Evolutionary baggage is the part of the genome of a population that was advantageous in past individuals but is disadvantageous under the pressures exerted by natural selection today.[1]
Genes that may have been advantageous in the past may be critically unfit for individuals in today's environment. Natural selection is not a perfect process; if an organism is “fit enough” to survive a particular environment and reproduce, its genes are passed on to the next generation.[2] Some of these genes may increase an organism's fitness while some may even be slightly disadvantageous. This seeming paradox is the origin of evolutionary baggage, which is the collectively inherited traits that evolved in a different environment from the present.[2]
As a recessive gene, Sickle-cell disease is only present if homozygous, with no dominant gene to beat them out. Sickle-cell disease, originating in people living in tropical areas where malaria is prevalent, is a hereditary blood disorder characterized by rigid, sickle-shaped red blood cells. The unusual shape and rigidity of these altered red blood cells reduces a cell's ability to effectively travel with regular blood flow, occasionally blocking veins and preventing proper blood flow. Life expectancy is shortened for people with sickle-cell disease, though modern medicine has significantly lengthened the life expectancy of someone with this disease. As detrimental the effects of sickle-cell disease seem, it also offers an unforeseen benefit; humans with the sickle-cell gene show less severe symptoms when infected with malaria, as the abnormal shape of blood cells caused by the disease hinder the malaria parasite's ability to invade and replicate within these cells.[3] It is possible to have the sickle-cell allele, but not have the disease, for example if heterozygous.
Malaria, a mosquito-borne infectious disease of humans and other animals, is a potentially deadly disease that causes fever, fatigue, nausea, muscular pain, coughing, and, in extreme cases, coma and death. Malaria is caused by parasitic protozoans transferred through mosquito saliva into a person's circulatory system, where they travel to the liver to mature. There were an estimated 219 million documented cases of malaria in 2010 according to the World Health Organization.[4]
The correlation between sickle-cell disease and malaria is a double-edged sword.
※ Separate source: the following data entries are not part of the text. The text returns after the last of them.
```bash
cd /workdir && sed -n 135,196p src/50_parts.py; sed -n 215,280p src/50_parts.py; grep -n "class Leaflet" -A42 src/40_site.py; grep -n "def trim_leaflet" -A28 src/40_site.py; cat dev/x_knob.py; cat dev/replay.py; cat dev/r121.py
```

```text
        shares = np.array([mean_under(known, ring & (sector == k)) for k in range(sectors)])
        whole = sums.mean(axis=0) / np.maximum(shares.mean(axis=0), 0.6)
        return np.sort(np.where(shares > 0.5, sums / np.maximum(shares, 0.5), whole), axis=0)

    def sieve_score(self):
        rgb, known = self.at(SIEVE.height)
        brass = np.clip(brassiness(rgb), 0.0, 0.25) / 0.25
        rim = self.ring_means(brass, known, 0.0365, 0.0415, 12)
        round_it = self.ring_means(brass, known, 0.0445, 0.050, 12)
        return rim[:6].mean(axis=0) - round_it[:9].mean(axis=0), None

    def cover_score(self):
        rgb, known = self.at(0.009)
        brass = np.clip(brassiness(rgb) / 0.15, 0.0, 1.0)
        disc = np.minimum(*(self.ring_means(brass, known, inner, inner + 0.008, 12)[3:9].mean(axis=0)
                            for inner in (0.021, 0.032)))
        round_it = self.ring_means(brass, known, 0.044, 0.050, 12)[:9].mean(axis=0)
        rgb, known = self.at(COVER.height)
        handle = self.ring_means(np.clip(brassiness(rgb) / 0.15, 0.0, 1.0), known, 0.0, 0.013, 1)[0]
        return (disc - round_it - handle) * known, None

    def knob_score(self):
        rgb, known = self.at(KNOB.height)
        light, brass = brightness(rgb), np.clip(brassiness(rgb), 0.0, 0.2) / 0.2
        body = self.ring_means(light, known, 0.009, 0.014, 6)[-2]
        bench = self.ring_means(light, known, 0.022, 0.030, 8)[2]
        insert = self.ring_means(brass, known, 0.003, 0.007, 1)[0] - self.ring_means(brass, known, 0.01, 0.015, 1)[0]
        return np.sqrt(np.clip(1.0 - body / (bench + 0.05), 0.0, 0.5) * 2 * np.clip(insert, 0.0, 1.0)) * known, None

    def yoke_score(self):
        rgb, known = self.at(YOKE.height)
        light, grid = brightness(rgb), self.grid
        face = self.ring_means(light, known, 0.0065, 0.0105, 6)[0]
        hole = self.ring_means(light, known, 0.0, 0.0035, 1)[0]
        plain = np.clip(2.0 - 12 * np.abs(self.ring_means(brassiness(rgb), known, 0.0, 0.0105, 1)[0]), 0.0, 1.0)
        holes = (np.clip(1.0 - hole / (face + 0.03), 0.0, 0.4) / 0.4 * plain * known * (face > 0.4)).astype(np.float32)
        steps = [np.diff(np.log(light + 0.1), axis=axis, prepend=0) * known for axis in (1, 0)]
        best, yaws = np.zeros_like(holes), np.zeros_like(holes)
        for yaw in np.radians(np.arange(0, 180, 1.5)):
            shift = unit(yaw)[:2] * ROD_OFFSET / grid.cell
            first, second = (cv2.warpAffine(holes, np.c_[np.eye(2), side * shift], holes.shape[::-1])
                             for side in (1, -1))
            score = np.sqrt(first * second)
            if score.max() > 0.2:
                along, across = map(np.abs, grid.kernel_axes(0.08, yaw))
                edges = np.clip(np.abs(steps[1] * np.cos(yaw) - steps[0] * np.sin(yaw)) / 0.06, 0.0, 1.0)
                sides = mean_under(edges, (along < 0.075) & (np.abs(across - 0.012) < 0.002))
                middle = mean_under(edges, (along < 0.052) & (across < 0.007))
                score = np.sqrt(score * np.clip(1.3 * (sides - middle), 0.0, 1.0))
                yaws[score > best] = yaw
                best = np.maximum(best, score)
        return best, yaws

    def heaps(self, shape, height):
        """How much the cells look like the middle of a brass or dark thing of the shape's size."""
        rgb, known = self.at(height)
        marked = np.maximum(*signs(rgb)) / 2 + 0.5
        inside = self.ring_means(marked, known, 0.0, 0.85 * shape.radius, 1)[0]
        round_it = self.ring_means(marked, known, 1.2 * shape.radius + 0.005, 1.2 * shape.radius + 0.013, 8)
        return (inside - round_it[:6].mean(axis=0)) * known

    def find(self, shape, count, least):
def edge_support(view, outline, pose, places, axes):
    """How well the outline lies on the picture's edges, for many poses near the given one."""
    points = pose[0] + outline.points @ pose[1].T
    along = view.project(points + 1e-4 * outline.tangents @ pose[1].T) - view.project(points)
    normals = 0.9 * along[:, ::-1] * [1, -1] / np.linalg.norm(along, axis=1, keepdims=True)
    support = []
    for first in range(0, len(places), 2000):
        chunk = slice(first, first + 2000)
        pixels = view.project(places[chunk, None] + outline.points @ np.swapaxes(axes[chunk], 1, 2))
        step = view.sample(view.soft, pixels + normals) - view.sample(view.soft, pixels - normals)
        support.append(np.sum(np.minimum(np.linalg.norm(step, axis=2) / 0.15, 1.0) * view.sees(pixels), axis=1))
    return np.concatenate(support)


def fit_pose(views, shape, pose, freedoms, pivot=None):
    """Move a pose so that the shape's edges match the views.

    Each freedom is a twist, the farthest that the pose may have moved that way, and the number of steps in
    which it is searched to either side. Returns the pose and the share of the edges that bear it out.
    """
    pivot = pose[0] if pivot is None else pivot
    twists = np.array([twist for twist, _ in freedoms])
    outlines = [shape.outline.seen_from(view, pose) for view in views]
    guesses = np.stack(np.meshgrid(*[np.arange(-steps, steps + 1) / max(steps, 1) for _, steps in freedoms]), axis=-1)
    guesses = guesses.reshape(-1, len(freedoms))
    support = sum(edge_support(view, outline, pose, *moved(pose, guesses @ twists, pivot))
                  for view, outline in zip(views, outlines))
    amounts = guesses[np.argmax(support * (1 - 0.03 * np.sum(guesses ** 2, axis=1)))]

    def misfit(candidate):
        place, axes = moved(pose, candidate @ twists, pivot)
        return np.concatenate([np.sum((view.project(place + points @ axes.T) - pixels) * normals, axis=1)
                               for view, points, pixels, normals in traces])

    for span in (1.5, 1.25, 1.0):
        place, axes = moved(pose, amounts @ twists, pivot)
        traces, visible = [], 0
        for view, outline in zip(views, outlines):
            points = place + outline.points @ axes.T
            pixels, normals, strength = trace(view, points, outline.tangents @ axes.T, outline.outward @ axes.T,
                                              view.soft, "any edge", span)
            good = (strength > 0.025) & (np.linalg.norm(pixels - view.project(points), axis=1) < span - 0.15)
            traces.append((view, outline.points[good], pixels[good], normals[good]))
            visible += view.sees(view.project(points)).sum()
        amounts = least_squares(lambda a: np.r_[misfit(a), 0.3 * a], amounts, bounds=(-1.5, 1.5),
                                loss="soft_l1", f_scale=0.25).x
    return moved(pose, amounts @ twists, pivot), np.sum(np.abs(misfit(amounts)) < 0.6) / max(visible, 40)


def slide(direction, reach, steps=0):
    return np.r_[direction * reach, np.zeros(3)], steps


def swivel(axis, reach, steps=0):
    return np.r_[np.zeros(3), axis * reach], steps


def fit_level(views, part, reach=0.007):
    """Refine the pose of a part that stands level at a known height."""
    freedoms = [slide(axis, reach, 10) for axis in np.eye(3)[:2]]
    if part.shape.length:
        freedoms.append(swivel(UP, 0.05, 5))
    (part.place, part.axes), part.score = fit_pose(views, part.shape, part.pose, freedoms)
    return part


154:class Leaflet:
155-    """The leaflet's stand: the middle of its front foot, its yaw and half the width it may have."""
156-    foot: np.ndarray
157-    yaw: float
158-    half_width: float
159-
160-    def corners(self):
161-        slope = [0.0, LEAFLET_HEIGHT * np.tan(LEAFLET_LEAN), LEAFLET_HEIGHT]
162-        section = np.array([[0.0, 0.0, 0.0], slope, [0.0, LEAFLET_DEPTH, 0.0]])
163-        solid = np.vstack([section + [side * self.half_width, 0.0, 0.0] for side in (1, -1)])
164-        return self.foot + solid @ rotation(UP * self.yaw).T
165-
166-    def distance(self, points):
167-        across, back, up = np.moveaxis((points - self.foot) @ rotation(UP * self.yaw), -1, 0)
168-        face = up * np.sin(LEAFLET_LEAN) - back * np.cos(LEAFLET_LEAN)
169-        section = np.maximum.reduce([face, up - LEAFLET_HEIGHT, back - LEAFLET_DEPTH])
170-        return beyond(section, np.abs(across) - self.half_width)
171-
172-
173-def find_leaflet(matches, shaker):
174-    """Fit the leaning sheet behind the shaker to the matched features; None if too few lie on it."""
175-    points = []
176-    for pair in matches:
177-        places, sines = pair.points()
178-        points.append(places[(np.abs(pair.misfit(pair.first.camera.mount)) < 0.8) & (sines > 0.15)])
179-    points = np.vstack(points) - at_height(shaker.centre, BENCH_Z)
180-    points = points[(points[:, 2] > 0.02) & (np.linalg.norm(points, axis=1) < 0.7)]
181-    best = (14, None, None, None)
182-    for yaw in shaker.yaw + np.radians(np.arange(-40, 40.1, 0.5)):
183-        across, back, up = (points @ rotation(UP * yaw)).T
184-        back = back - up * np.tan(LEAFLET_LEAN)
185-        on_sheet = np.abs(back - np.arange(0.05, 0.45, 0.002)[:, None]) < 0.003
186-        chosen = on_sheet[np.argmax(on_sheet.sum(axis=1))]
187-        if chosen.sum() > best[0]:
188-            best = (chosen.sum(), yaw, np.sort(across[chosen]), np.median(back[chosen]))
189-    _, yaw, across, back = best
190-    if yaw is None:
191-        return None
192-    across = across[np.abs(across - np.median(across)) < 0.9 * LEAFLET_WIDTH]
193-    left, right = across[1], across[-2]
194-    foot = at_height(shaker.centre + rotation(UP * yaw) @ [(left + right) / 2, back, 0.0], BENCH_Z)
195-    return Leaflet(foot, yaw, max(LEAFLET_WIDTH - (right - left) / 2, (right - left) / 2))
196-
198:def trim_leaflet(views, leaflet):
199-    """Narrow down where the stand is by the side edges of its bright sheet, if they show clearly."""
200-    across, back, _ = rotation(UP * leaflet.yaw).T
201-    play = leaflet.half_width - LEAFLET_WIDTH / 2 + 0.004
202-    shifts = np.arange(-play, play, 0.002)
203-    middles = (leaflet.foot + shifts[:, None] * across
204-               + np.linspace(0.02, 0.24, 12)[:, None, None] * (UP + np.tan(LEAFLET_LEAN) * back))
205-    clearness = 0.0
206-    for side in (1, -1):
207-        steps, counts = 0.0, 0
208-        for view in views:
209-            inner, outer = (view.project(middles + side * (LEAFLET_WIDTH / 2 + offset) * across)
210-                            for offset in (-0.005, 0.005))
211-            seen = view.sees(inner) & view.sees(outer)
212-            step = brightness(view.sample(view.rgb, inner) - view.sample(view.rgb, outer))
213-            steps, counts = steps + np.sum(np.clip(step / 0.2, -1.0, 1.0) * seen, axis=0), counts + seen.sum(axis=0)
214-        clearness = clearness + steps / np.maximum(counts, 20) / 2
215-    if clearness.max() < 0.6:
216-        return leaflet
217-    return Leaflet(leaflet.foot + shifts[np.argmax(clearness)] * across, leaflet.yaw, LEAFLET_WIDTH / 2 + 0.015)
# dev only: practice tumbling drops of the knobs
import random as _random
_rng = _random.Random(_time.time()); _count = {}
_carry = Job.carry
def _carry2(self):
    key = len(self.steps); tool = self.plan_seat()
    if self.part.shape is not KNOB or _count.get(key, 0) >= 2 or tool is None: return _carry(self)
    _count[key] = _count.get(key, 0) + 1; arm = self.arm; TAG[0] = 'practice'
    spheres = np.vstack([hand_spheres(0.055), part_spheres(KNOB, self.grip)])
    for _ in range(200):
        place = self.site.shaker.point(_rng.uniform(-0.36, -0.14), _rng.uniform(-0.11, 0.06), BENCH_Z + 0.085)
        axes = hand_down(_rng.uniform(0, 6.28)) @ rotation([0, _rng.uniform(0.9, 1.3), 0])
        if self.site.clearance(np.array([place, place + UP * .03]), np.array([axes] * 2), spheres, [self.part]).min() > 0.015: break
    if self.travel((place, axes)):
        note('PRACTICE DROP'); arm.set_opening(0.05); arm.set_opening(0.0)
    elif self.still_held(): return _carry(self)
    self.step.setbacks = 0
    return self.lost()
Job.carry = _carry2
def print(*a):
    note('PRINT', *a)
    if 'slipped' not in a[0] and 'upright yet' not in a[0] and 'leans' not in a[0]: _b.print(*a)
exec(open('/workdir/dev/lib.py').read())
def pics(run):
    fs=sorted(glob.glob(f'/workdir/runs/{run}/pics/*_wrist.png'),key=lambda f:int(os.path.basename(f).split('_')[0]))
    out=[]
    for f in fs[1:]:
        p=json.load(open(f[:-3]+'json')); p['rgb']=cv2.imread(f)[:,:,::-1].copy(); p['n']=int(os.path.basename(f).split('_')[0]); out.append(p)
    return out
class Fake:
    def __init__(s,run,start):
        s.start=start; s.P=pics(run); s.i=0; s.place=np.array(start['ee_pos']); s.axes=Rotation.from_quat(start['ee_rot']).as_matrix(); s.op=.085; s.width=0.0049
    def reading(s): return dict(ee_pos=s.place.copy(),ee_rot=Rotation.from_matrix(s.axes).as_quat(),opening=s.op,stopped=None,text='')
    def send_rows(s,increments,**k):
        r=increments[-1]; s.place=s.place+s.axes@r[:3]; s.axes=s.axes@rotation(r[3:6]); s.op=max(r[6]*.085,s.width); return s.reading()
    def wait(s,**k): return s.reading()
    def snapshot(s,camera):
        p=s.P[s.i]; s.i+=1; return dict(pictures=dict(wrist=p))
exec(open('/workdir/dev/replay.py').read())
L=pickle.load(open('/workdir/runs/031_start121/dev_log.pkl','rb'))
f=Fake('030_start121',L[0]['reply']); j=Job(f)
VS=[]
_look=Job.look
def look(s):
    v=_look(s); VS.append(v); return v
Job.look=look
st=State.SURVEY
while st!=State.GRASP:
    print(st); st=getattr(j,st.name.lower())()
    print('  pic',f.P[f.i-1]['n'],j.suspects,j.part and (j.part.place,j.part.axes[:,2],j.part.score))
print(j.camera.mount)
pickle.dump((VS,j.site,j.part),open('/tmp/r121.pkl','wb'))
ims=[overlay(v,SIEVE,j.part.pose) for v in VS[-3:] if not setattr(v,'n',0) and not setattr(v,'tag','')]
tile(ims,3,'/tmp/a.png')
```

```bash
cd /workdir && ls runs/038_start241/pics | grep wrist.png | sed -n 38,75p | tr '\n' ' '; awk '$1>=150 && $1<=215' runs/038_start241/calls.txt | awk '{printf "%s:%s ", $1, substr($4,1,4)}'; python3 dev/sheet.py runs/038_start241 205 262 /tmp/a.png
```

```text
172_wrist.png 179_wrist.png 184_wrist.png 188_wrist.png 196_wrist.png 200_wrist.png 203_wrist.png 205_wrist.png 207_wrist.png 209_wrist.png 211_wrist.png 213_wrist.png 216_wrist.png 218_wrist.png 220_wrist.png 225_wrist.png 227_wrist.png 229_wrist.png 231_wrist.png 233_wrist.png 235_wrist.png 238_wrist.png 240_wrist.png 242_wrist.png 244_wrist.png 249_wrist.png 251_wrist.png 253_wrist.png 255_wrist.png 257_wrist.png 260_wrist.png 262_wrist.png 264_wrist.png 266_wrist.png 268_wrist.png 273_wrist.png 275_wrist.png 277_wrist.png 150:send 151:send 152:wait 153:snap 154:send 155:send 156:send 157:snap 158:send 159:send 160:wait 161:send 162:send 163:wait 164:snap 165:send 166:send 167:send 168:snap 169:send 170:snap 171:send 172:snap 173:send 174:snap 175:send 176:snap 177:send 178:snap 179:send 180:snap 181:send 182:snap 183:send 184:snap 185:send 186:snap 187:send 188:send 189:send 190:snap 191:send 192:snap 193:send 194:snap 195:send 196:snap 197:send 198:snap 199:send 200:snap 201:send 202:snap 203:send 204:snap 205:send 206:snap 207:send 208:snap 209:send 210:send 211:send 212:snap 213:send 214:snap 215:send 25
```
Having a sickle-cell allele does limit the life expectancy of a person, however, the presence of sickle-cell genes reduces the detrimental effects of malaria should it be contracted. Natural selection allowed for the spreading of the sickle-cell gene in areas of high numbers of mosquitoes carrying malaria; those that weren't as susceptible to malaria were much more likely to live than those that were. Because malaria is not as prevalent as it once was, the benefits of sickle-cell have since eroded, leaving behind the detrimental effects of the disease.